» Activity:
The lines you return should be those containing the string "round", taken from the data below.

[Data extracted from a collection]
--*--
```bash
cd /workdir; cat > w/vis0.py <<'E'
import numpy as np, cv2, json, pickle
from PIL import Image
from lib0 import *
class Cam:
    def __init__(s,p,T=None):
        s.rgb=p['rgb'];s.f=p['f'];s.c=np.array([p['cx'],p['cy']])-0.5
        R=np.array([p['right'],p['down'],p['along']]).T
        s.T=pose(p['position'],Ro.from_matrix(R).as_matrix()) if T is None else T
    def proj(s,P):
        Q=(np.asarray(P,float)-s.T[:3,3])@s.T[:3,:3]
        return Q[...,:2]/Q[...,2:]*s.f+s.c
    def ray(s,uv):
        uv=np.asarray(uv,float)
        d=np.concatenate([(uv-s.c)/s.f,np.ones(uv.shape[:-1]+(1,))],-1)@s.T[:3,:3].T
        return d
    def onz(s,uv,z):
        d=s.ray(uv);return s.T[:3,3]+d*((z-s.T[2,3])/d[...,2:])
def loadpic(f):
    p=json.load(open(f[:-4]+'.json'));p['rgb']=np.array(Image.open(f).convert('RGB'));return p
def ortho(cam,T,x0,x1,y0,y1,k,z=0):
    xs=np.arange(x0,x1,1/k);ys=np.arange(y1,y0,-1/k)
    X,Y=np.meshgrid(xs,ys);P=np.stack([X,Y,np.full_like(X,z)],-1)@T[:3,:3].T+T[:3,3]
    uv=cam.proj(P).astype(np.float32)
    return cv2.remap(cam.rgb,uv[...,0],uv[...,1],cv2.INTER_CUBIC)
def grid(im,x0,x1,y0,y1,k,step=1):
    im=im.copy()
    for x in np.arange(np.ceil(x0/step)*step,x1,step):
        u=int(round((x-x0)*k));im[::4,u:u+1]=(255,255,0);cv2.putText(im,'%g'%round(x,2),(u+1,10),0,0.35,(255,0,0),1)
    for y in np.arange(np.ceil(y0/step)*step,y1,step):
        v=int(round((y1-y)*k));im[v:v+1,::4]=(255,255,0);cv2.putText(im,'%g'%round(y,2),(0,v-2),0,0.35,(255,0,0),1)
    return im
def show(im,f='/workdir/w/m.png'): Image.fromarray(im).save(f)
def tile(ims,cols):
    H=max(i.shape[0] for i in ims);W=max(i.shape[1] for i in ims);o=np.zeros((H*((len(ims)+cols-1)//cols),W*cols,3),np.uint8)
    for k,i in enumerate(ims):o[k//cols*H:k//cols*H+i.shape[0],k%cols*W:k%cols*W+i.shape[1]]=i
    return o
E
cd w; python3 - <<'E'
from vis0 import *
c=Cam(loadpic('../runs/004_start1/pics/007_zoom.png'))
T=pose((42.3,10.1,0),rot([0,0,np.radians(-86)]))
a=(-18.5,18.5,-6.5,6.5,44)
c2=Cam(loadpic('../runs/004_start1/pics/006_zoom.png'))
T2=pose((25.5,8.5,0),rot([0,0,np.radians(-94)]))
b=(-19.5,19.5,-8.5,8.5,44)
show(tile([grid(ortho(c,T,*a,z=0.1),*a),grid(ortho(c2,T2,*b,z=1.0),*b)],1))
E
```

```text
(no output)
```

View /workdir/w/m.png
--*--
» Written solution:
        u=int(round((x-x0)*k));im[::4,u:u+1]=(255,255,0);cv2.putText(im,'%g'%round(x,2),(u+1,10),0,0.35,(255,0,0),1)
        v=int(round((y1-y)*k));im[v:v+1,::4]=(255,255,0);cv2.putText(im,'%g'%round(y,2),(0,v-2),0,0.35,(255,0,0),1)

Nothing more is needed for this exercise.